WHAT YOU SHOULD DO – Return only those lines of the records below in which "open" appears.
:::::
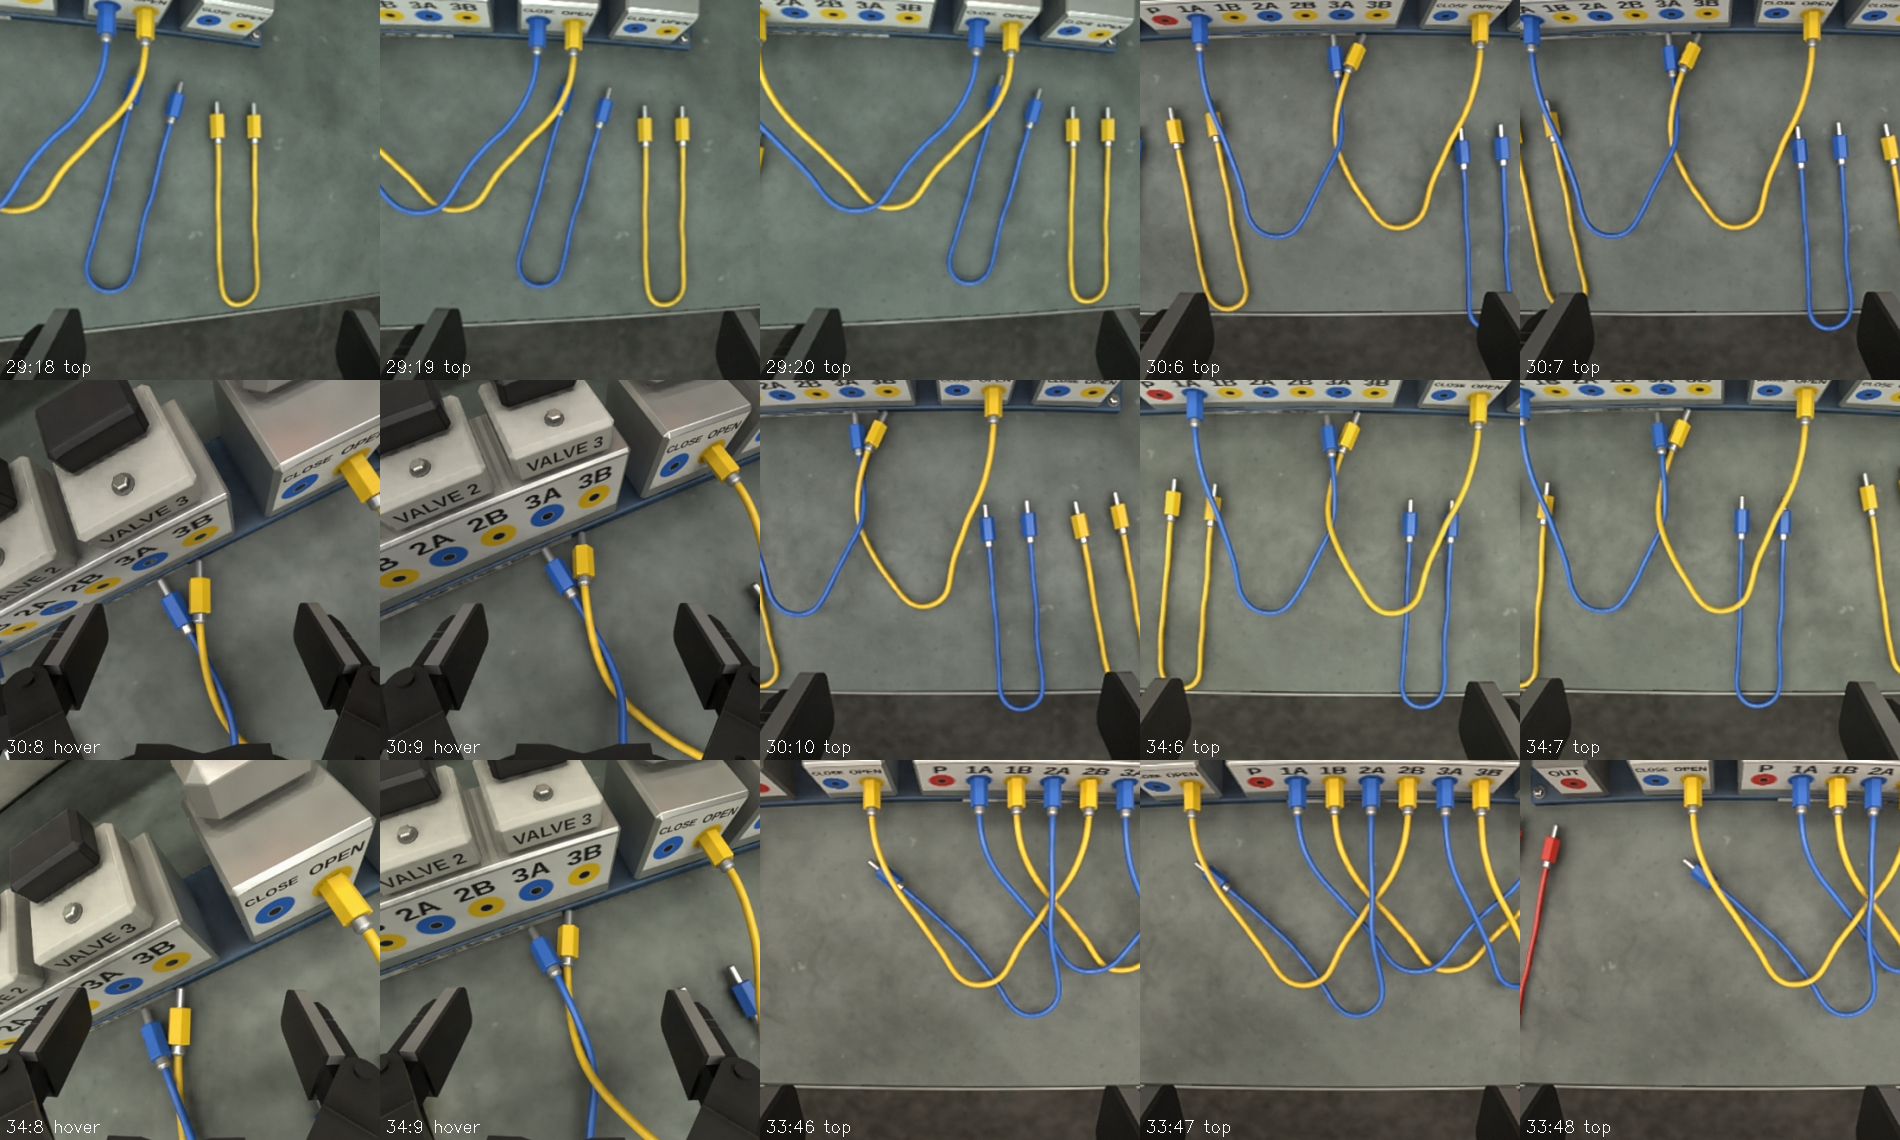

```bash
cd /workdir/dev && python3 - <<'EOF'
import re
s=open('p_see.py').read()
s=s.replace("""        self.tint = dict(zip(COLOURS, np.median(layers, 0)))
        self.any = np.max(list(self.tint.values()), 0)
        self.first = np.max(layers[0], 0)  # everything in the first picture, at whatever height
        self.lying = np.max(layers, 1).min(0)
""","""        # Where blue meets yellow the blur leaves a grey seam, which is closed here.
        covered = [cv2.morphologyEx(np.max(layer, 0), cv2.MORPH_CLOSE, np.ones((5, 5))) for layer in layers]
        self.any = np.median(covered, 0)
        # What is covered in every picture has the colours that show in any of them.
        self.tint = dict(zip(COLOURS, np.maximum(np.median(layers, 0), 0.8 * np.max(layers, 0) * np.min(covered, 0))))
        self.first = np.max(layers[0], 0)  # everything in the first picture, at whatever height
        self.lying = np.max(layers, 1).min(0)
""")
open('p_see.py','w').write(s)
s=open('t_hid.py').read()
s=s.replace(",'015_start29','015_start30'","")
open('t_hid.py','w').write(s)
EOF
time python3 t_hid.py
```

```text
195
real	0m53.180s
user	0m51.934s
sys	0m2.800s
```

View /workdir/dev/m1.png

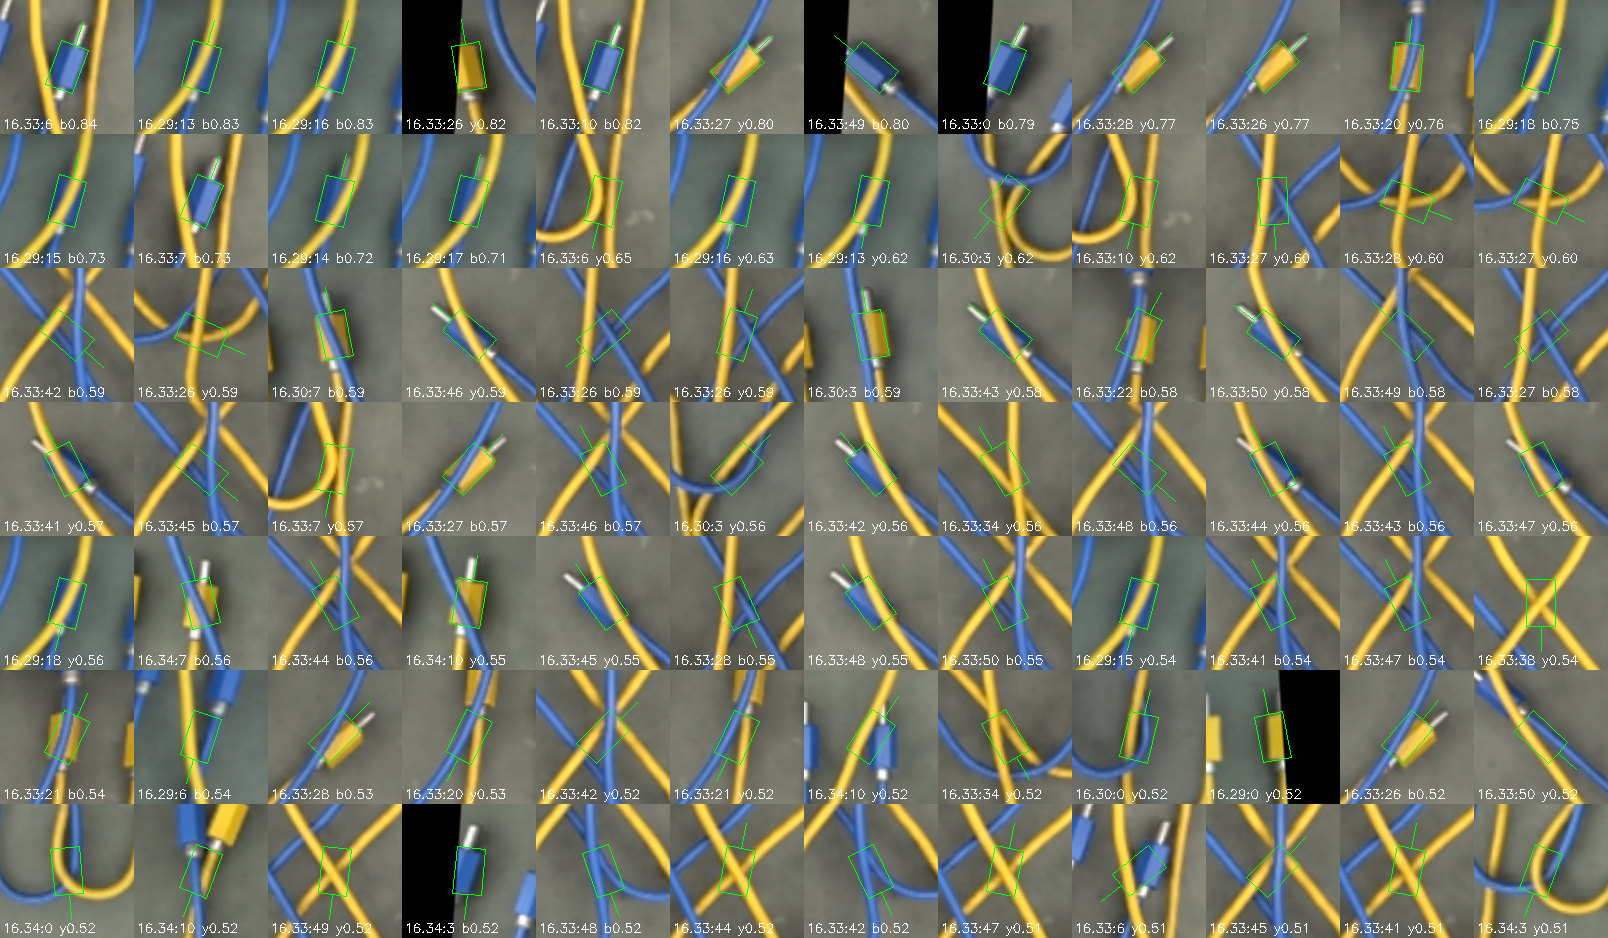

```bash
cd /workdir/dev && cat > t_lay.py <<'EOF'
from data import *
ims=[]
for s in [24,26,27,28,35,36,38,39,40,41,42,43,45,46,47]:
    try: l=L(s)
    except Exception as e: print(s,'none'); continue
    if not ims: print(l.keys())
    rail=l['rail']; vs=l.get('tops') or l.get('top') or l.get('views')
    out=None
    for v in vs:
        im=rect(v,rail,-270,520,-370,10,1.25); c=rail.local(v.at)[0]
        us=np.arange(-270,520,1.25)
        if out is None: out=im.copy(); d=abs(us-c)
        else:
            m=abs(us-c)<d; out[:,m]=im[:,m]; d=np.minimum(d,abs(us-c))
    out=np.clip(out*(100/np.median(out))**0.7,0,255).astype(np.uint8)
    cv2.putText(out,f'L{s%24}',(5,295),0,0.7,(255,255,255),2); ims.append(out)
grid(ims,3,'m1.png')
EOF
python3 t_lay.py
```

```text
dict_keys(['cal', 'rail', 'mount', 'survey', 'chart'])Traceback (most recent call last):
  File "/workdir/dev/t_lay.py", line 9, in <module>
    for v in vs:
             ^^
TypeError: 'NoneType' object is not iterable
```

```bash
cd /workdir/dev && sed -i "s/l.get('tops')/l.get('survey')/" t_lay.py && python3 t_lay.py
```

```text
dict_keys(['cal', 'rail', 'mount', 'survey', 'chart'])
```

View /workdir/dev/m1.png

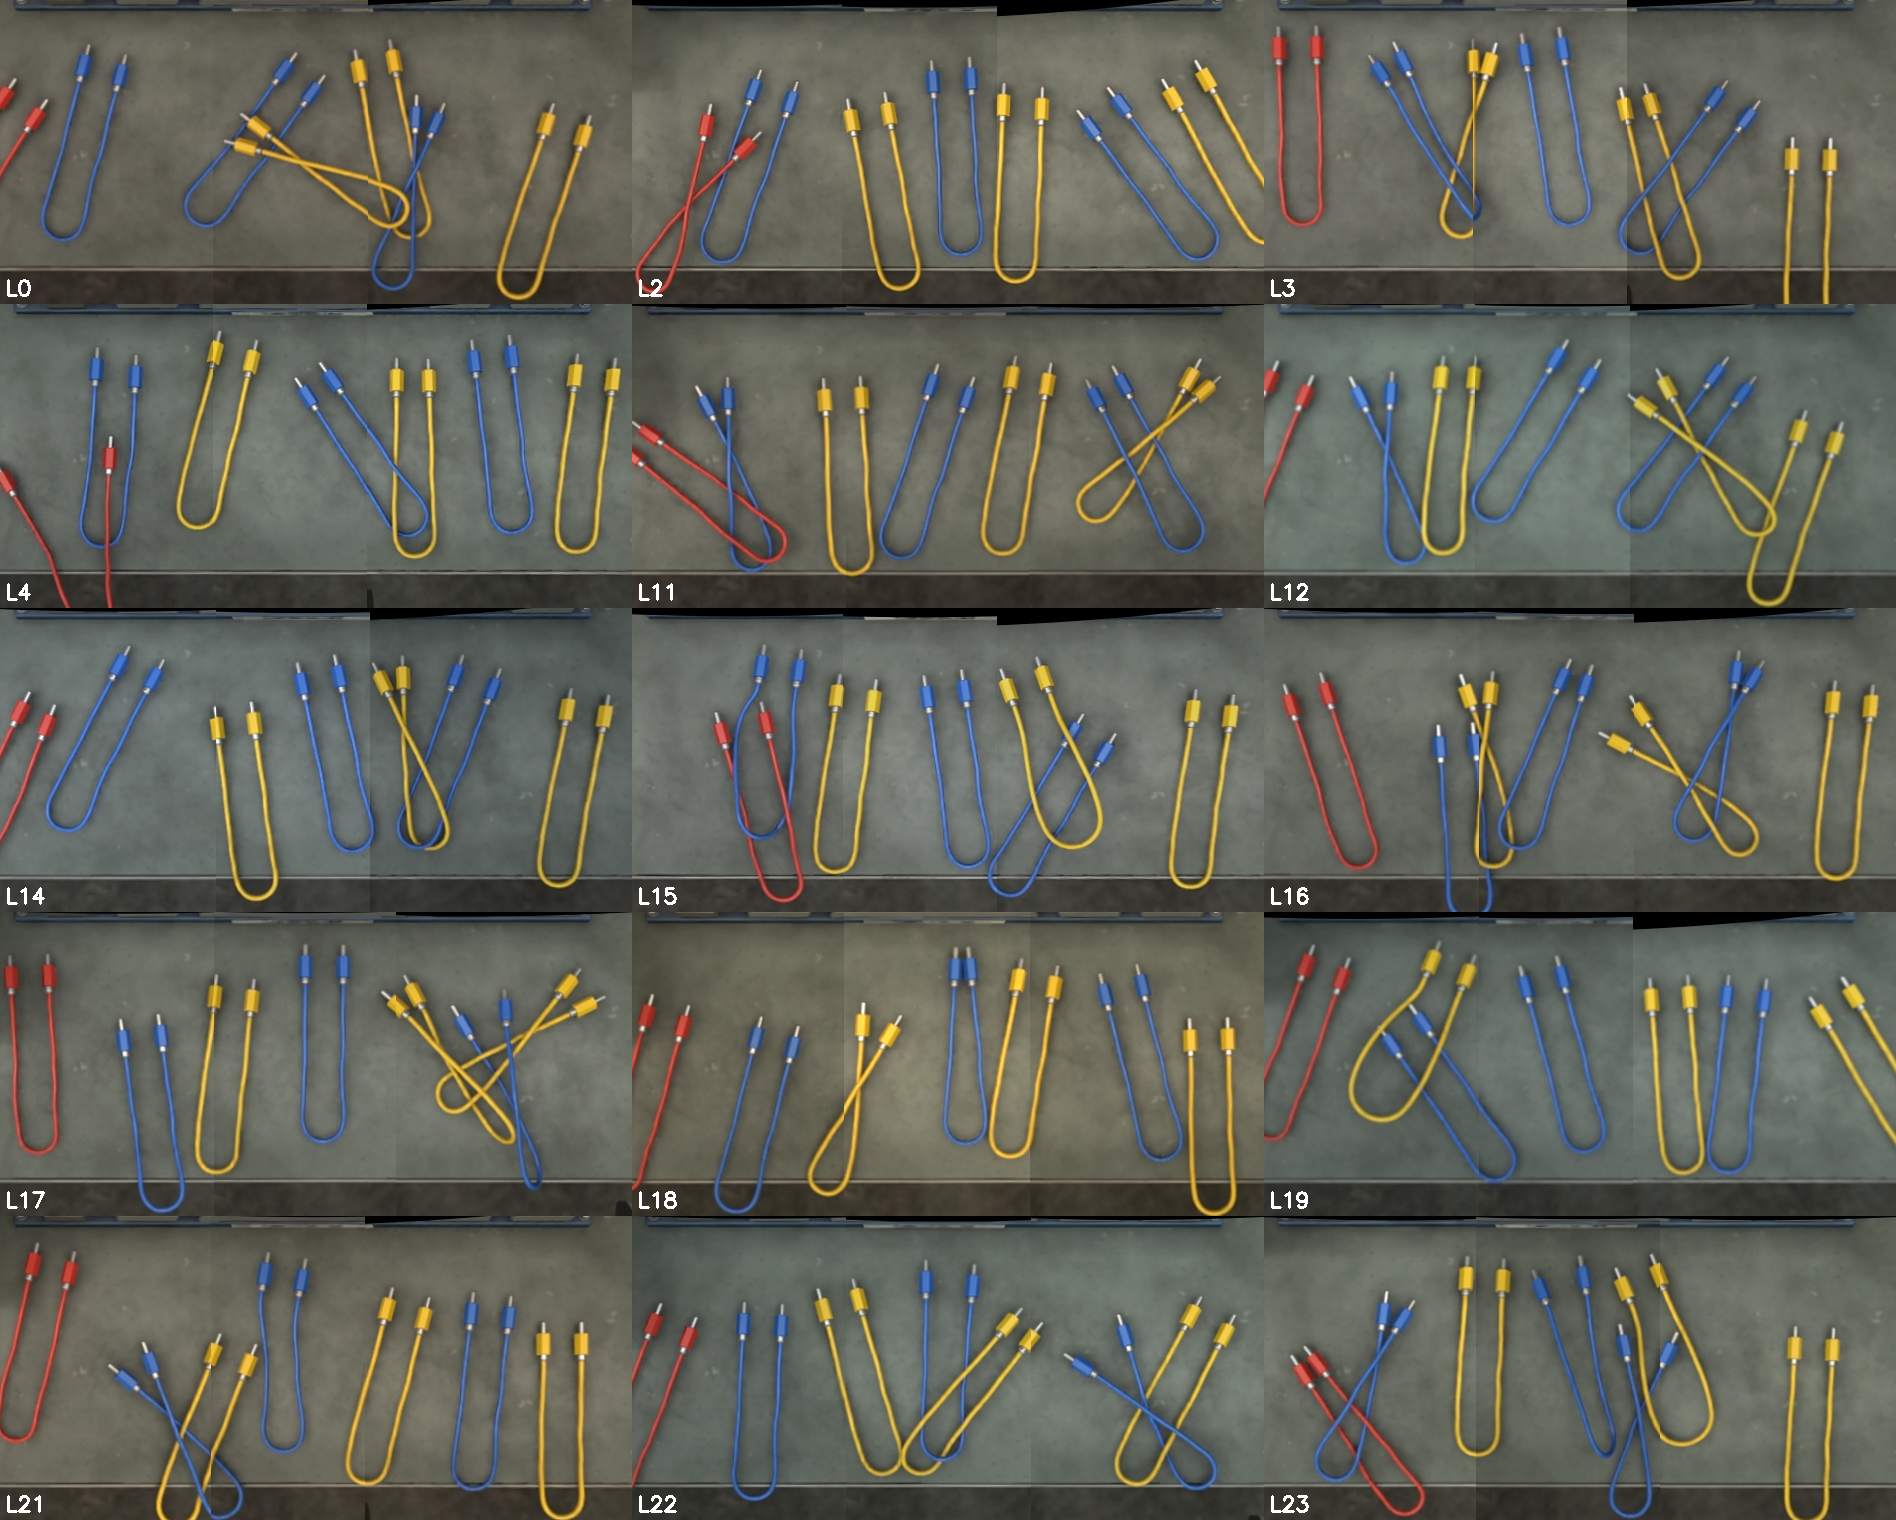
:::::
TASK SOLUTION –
s=open('p_see.py').read()
open('p_see.py','w').write(s)
s=open('t_hid.py').read()
open('t_hid.py','w').write(s)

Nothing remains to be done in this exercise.